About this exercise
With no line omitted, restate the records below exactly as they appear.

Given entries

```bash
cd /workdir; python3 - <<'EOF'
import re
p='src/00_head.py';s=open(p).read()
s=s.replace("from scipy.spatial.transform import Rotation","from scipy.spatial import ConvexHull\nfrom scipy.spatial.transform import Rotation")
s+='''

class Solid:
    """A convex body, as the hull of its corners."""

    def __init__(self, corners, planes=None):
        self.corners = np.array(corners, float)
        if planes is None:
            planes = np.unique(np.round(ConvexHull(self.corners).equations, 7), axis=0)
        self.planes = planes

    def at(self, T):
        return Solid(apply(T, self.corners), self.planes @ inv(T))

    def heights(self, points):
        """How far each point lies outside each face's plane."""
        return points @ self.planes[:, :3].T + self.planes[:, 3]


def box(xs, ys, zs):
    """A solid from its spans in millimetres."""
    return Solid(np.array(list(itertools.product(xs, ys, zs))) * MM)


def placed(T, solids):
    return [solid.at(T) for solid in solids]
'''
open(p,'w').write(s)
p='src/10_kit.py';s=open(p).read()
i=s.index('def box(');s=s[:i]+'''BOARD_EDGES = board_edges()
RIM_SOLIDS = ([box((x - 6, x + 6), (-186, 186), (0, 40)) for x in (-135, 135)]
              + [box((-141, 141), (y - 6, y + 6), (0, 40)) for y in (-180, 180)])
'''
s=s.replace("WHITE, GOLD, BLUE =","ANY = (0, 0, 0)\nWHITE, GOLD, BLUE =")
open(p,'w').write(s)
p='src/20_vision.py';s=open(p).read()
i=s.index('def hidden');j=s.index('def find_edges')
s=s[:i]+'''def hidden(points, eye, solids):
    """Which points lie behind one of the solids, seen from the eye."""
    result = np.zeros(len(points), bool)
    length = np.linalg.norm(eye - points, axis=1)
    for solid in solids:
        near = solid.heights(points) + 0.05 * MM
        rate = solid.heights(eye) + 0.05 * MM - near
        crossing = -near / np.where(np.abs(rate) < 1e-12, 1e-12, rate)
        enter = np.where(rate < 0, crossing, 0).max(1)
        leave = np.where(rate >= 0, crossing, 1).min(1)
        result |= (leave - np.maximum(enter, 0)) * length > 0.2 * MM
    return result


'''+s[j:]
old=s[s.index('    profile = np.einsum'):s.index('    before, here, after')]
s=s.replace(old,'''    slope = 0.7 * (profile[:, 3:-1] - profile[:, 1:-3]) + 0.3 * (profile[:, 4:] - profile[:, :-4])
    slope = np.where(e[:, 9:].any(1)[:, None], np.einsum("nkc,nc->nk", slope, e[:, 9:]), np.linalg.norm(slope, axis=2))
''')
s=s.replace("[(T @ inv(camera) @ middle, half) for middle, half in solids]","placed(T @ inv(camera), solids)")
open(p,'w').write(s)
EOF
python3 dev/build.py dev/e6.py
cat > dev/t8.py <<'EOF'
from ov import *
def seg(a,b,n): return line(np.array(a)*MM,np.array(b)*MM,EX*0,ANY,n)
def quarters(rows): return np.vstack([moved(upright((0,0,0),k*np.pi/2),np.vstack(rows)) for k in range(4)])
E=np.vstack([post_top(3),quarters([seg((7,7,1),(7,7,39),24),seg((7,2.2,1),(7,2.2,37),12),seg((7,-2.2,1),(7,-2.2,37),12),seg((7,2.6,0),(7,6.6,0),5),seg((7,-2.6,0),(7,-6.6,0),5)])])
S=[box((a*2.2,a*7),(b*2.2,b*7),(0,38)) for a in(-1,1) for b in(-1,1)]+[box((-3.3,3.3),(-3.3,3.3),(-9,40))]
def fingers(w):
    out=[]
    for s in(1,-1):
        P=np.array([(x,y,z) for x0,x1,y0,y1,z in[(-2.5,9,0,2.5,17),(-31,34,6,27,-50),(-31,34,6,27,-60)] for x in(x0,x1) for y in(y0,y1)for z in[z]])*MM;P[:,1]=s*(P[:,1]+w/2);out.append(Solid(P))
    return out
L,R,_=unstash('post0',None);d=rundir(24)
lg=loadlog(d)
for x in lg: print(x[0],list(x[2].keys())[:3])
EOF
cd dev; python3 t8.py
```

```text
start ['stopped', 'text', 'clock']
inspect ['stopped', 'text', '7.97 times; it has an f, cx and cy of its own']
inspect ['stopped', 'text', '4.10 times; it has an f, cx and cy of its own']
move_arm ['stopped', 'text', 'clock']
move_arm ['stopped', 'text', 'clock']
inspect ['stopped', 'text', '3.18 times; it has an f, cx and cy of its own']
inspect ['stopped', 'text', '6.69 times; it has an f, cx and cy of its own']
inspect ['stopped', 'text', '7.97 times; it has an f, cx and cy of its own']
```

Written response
```bash
cd /workdir; python3 - <<'EOF'
import re
p='src/00_head.py';s=open(p).read()
s=s.replace("from scipy.spatial.transform import Rotation","from scipy.spatial import ConvexHull\nfrom scipy.spatial.transform import Rotation")
s+='''

class Solid:
    """A convex body, as the hull of its corners."""

    def __init__(self, corners, planes=None):
        self.corners = np.array(corners, float)
        if planes is None:
            planes = np.unique(np.round(ConvexHull(self.corners).equations, 7), axis=0)
        self.planes = planes

    def at(self, T):
        return Solid(apply(T, self.corners), self.planes @ inv(T))

    def heights(self, points):
        """How far each point lies outside each face's plane."""
        return points @ self.planes[:, :3].T + self.planes[:, 3]


def box(xs, ys, zs):
    """A solid from its spans in millimetres."""
    return Solid(np.array(list(itertools.product(xs, ys, zs))) * MM)


def placed(T, solids):
    return [solid.at(T) for solid in solids]
'''
open(p,'w').write(s)
p='src/10_kit.py';s=open(p).read()
i=s.index('def box(');s=s[:i]+'''BOARD_EDGES = board_edges()
RIM_SOLIDS = ([box((x - 6, x + 6), (-186, 186), (0, 40)) for x in (-135, 135)]
              + [box((-141, 141), (y - 6, y + 6), (0, 40)) for y in (-180, 180)])
'''
s=s.replace("WHITE, GOLD, BLUE =","ANY = (0, 0, 0)\nWHITE, GOLD, BLUE =")
open(p,'w').write(s)
p='src/20_vision.py';s=open(p).read()
i=s.index('def hidden');j=s.index('def find_edges')
s=s[:i]+'''def hidden(points, eye, solids):
    """Which points lie behind one of the solids, seen from the eye."""
    result = np.zeros(len(points), bool)
    length = np.linalg.norm(eye - points, axis=1)
    for solid in solids:
        near = solid.heights(points) + 0.05 * MM
        rate = solid.heights(eye) + 0.05 * MM - near
        crossing = -near / np.where(np.abs(rate) < 1e-12, 1e-12, rate)
        enter = np.where(rate < 0, crossing, 0).max(1)
        leave = np.where(rate >= 0, crossing, 1).min(1)
        result |= (leave - np.maximum(enter, 0)) * length > 0.2 * MM
    return result


'''+s[j:]
old=s[s.index('    profile = np.einsum'):s.index('    before, here, after')]
s=s.replace(old,'''    slope = 0.7 * (profile[:, 3:-1] - profile[:, 1:-3]) + 0.3 * (profile[:, 4:] - profile[:, :-4])
    slope = np.where(e[:, 9:].any(1)[:, None], np.einsum("nkc,nc->nk", slope, e[:, 9:]), np.linalg.norm(slope, axis=2))
''')
s=s.replace("[(T @ inv(camera) @ middle, half) for middle, half in solids]","placed(T @ inv(camera), solids)")
open(p,'w').write(s)
EOF
python3 dev/build.py dev/e6.py
cat > dev/t8.py <<'EOF'
from ov import *
def seg(a,b,n): return line(np.array(a)*MM,np.array(b)*MM,EX*0,ANY,n)
def quarters(rows): return np.vstack([moved(upright((0,0,0),k*np.pi/2),np.vstack(rows)) for k in range(4)])
E=np.vstack([post_top(3),quarters([seg((7,7,1),(7,7,39),24),seg((7,2.2,1),(7,2.2,37),12),seg((7,-2.2,1),(7,-2.2,37),12),seg((7,2.6,0),(7,6.6,0),5),seg((7,-2.6,0),(7,-6.6,0),5)])])
S=[box((a*2.2,a*7),(b*2.2,b*7),(0,38)) for a in(-1,1) for b in(-1,1)]+[box((-3.3,3.3),(-3.3,3.3),(-9,40))]
def fingers(w):
    out=[]
    for s in(1,-1):
        P=np.array([(x,y,z) for x0,x1,y0,y1,z in[(-2.5,9,0,2.5,17),(-31,34,6,27,-50),(-31,34,6,27,-60)] for x in(x0,x1) for y in(y0,y1)for z in[z]])*MM;P[:,1]=s*(P[:,1]+w/2);out.append(Solid(P))
    return out
L,R,_=unstash('post0',None);d=rundir(24)
lg=loadlog(d)
for x in lg: print(x[0],list(x[2].keys())[:3])
EOF
cd dev; python3 t8.py
```

```text
start ['stopped', 'text', 'clock']
inspect ['stopped', 'text', '7.97 times; it has an f, cx and cy of its own']
inspect ['stopped', 'text', '4.10 times; it has an f, cx and cy of its own']
move_arm ['stopped', 'text', 'clock']
move_arm ['stopped', 'text', 'clock']
inspect ['stopped', 'text', '3.18 times; it has an f, cx and cy of its own']
inspect ['stopped', 'text', '6.69 times; it has an f, cx and cy of its own']
inspect ['stopped', 'text', '7.97 times; it has an f, cx and cy of its own']
```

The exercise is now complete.